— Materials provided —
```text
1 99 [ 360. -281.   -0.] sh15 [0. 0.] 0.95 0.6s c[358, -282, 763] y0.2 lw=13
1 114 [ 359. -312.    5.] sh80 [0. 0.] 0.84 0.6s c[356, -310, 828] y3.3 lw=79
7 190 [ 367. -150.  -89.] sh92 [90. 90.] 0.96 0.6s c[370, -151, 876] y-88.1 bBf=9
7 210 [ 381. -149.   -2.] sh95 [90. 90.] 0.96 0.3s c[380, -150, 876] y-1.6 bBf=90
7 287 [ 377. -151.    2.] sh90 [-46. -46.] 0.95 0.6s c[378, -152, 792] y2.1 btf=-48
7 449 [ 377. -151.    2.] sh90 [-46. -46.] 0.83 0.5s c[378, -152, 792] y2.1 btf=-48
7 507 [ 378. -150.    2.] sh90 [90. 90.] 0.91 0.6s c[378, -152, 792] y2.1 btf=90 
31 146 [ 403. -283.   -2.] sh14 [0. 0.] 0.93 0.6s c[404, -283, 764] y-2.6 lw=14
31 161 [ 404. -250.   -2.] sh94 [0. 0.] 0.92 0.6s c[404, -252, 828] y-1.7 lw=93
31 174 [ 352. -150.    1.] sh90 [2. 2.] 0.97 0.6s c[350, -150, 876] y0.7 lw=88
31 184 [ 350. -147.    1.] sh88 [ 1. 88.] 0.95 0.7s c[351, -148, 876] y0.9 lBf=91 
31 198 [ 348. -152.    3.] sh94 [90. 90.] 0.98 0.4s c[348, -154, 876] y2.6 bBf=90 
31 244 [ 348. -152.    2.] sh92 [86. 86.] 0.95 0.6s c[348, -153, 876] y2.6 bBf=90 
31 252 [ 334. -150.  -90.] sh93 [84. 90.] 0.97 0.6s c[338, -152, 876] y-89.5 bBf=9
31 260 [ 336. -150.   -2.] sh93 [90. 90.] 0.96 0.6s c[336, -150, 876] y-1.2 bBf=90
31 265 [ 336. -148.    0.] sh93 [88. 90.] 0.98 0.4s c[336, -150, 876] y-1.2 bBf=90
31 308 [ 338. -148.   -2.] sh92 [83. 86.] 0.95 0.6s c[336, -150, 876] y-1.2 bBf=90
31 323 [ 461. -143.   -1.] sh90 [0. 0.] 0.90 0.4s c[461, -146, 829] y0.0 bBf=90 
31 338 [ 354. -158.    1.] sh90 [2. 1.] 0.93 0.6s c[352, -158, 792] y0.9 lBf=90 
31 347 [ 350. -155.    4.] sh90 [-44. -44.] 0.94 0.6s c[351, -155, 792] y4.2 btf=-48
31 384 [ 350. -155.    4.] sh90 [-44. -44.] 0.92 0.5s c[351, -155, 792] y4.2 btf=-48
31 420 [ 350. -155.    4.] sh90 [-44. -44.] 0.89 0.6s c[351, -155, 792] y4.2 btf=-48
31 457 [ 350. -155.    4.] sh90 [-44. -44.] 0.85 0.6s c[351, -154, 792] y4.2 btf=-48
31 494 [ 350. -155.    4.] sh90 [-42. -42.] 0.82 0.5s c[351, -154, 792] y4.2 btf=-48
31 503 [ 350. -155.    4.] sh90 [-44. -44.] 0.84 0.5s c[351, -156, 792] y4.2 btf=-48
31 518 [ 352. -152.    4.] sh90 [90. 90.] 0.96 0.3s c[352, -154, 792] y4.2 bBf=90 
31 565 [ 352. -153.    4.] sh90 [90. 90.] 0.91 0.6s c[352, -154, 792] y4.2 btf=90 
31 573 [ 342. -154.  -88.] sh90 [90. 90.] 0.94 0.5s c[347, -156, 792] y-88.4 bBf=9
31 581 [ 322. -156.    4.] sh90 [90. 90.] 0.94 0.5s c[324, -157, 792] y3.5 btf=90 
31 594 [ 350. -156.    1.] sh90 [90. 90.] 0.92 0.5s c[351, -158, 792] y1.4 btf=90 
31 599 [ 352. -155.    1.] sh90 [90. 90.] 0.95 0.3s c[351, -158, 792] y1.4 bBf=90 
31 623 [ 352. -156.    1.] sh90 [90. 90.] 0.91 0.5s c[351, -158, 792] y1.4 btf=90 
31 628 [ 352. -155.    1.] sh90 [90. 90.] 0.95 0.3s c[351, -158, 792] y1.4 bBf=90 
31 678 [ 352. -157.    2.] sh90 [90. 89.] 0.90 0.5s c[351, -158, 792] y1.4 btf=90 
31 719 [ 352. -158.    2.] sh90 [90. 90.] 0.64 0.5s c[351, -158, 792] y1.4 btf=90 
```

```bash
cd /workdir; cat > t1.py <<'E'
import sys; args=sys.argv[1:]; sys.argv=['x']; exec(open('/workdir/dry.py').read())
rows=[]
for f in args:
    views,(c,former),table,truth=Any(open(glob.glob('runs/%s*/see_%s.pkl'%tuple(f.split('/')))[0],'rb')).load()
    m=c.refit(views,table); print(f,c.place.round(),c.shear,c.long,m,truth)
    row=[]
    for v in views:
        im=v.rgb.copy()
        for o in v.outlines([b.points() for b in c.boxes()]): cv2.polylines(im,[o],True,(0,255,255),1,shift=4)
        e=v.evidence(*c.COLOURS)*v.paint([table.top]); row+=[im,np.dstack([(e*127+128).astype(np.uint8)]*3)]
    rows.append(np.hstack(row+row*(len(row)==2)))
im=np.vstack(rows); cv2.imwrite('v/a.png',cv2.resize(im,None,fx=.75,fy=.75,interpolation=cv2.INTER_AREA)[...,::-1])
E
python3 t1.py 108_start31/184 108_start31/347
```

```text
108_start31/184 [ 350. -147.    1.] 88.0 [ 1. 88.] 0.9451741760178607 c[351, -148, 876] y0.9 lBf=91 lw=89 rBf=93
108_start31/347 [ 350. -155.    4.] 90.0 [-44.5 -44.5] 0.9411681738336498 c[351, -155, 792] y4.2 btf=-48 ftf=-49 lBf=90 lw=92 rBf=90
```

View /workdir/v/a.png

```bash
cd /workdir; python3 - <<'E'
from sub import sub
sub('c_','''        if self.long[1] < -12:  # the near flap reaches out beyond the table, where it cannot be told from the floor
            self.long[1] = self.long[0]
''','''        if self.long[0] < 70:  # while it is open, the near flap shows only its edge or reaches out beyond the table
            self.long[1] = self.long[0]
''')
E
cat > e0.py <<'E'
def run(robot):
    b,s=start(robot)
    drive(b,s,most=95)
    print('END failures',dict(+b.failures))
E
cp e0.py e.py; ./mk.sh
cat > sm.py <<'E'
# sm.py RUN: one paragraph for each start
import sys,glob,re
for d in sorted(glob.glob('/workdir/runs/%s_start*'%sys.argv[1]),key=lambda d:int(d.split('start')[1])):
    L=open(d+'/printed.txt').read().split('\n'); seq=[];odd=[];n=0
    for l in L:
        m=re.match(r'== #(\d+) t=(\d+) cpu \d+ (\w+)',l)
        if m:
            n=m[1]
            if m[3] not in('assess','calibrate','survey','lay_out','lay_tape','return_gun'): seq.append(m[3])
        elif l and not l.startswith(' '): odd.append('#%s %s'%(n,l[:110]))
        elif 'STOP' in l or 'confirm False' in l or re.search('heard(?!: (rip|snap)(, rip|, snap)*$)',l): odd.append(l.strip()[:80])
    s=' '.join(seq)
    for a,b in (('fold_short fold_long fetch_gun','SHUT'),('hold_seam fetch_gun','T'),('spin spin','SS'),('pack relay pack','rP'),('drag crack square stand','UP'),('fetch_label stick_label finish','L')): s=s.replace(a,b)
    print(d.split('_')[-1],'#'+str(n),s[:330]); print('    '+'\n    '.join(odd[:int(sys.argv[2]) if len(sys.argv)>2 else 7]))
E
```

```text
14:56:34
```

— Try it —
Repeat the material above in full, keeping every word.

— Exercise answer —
```text
1 99 [ 360. -281.   -0.] sh15 [0. 0.] 0.95 0.6s c[358, -282, 763] y0.2 lw=13
1 114 [ 359. -312.    5.] sh80 [0. 0.] 0.84 0.6s c[356, -310, 828] y3.3 lw=79
7 190 [ 367. -150.  -89.] sh92 [90. 90.] 0.96 0.6s c[370, -151, 876] y-88.1 bBf=9
7 210 [ 381. -149.   -2.] sh95 [90. 90.] 0.96 0.3s c[380, -150, 876] y-1.6 bBf=90
7 287 [ 377. -151.    2.] sh90 [-46. -46.] 0.95 0.6s c[378, -152, 792] y2.1 btf=-48
7 449 [ 377. -151.    2.] sh90 [-46. -46.] 0.83 0.5s c[378, -152, 792] y2.1 btf=-48
7 507 [ 378. -150.    2.] sh90 [90. 90.] 0.91 0.6s c[378, -152, 792] y2.1 btf=90 
31 146 [ 403. -283.   -2.] sh14 [0. 0.] 0.93 0.6s c[404, -283, 764] y-2.6 lw=14
31 161 [ 404. -250.   -2.] sh94 [0. 0.] 0.92 0.6s c[404, -252, 828] y-1.7 lw=93
31 174 [ 352. -150.    1.] sh90 [2. 2.] 0.97 0.6s c[350, -150, 876] y0.7 lw=88
31 184 [ 350. -147.    1.] sh88 [ 1. 88.] 0.95 0.7s c[351, -148, 876] y0.9 lBf=91 
31 198 [ 348. -152.    3.] sh94 [90. 90.] 0.98 0.4s c[348, -154, 876] y2.6 bBf=90 
31 244 [ 348. -152.    2.] sh92 [86. 86.] 0.95 0.6s c[348, -153, 876] y2.6 bBf=90 
31 252 [ 334. -150.  -90.] sh93 [84. 90.] 0.97 0.6s c[338, -152, 876] y-89.5 bBf=9
31 260 [ 336. -150.   -2.] sh93 [90. 90.] 0.96 0.6s c[336, -150, 876] y-1.2 bBf=90
31 265 [ 336. -148.    0.] sh93 [88. 90.] 0.98 0.4s c[336, -150, 876] y-1.2 bBf=90
31 308 [ 338. -148.   -2.] sh92 [83. 86.] 0.95 0.6s c[336, -150, 876] y-1.2 bBf=90
31 323 [ 461. -143.   -1.] sh90 [0. 0.] 0.90 0.4s c[461, -146, 829] y0.0 bBf=90 
31 338 [ 354. -158.    1.] sh90 [2. 1.] 0.93 0.6s c[352, -158, 792] y0.9 lBf=90 
31 347 [ 350. -155.    4.] sh90 [-44. -44.] 0.94 0.6s c[351, -155, 792] y4.2 btf=-48
31 384 [ 350. -155.    4.] sh90 [-44. -44.] 0.92 0.5s c[351, -155, 792] y4.2 btf=-48
31 420 [ 350. -155.    4.] sh90 [-44. -44.] 0.89 0.6s c[351, -155, 792] y4.2 btf=-48
31 457 [ 350. -155.    4.] sh90 [-44. -44.] 0.85 0.6s c[351, -154, 792] y4.2 btf=-48
31 494 [ 350. -155.    4.] sh90 [-42. -42.] 0.82 0.5s c[351, -154, 792] y4.2 btf=-48
31 503 [ 350. -155.    4.] sh90 [-44. -44.] 0.84 0.5s c[351, -156, 792] y4.2 btf=-48
31 518 [ 352. -152.    4.] sh90 [90. 90.] 0.96 0.3s c[352, -154, 792] y4.2 bBf=90 
31 565 [ 352. -153.    4.] sh90 [90. 90.] 0.91 0.6s c[352, -154, 792] y4.2 btf=90 
31 573 [ 342. -154.  -88.] sh90 [90. 90.] 0.94 0.5s c[347, -156, 792] y-88.4 bBf=9
31 581 [ 322. -156.    4.] sh90 [90. 90.] 0.94 0.5s c[324, -157, 792] y3.5 btf=90 
31 594 [ 350. -156.    1.] sh90 [90. 90.] 0.92 0.5s c[351, -158, 792] y1.4 btf=90 
31 599 [ 352. -155.    1.] sh90 [90. 90.] 0.95 0.3s c[351, -158, 792] y1.4 bBf=90 
31 623 [ 352. -156.    1.] sh90 [90. 90.] 0.91 0.5s c[351, -158, 792] y1.4 btf=90 
31 628 [ 352. -155.    1.] sh90 [90. 90.] 0.95 0.3s c[351, -158, 792] y1.4 bBf=90 
31 678 [ 352. -157.    2.] sh90 [90. 89.] 0.90 0.5s c[351, -158, 792] y1.4 btf=90 
31 719 [ 352. -158.    2.] sh90 [90. 90.] 0.64 0.5s c[351, -158, 792] y1.4 btf=90 
```

```bash
cd /workdir; cat > t1.py <<'E'
import sys; args=sys.argv[1:]; sys.argv=['x']; exec(open('/workdir/dry.py').read())
rows=[]
for f in args:
    views,(c,former),table,truth=Any(open(glob.glob('runs/%s*/see_%s.pkl'%tuple(f.split('/')))[0],'rb')).load()
    m=c.refit(views,table); print(f,c.place.round(),c.shear,c.long,m,truth)
    row=[]
    for v in views:
        im=v.rgb.copy()
        for o in v.outlines([b.points() for b in c.boxes()]): cv2.polylines(im,[o],True,(0,255,255),1,shift=4)
        e=v.evidence(*c.COLOURS)*v.paint([table.top]); row+=[im,np.dstack([(e*127+128).astype(np.uint8)]*3)]
    rows.append(np.hstack(row+row*(len(row)==2)))
im=np.vstack(rows); cv2.imwrite('v/a.png',cv2.resize(im,None,fx=.75,fy=.75,interpolation=cv2.INTER_AREA)[...,::-1])
E
python3 t1.py 108_start31/184 108_start31/347
```

```text
108_start31/184 [ 350. -147.    1.] 88.0 [ 1. 88.] 0.9451741760178607 c[351, -148, 876] y0.9 lBf=91 lw=89 rBf=93
108_start31/347 [ 350. -155.    4.] 90.0 [-44.5 -44.5] 0.9411681738336498 c[351, -155, 792] y4.2 btf=-48 ftf=-49 lBf=90 lw=92 rBf=90
```

View /workdir/v/a.png

```bash
cd /workdir; python3 - <<'E'
from sub import sub
sub('c_','''        if self.long[1] < -12:  # the near flap reaches out beyond the table, where it cannot be told from the floor
            self.long[1] = self.long[0]
''','''        if self.long[0] < 70:  # while it is open, the near flap shows only its edge or reaches out beyond the table
            self.long[1] = self.long[0]
''')
E
cat > e0.py <<'E'
def run(robot):
    b,s=start(robot)
    drive(b,s,most=95)
    print('END failures',dict(+b.failures))
E
cp e0.py e.py; ./mk.sh
cat > sm.py <<'E'
# sm.py RUN: one paragraph for each start
import sys,glob,re
for d in sorted(glob.glob('/workdir/runs/%s_start*'%sys.argv[1]),key=lambda d:int(d.split('start')[1])):
    L=open(d+'/printed.txt').read().split('\n'); seq=[];odd=[];n=0
    for l in L:
        m=re.match(r'== #(\d+) t=(\d+) cpu \d+ (\w+)',l)
        if m:
            n=m[1]
            if m[3] not in('assess','calibrate','survey','lay_out','lay_tape','return_gun'): seq.append(m[3])
        elif l and not l.startswith(' '): odd.append('#%s %s'%(n,l[:110]))
        elif 'STOP' in l or 'confirm False' in l or re.search('heard(?!: (rip|snap)(, rip|, snap)*$)',l): odd.append(l.strip()[:80])
    s=' '.join(seq)
    for a,b in (('fold_short fold_long fetch_gun','SHUT'),('hold_seam fetch_gun','T'),('spin spin','SS'),('pack relay pack','rP'),('drag crack square stand','UP'),('fetch_label stick_label finish','L')): s=s.replace(a,b)
    print(d.split('_')[-1],'#'+str(n),s[:330]); print('    '+'\n    '.join(odd[:int(sys.argv[2]) if len(sys.argv)>2 else 7]))
E
```

```text
14:56:34
```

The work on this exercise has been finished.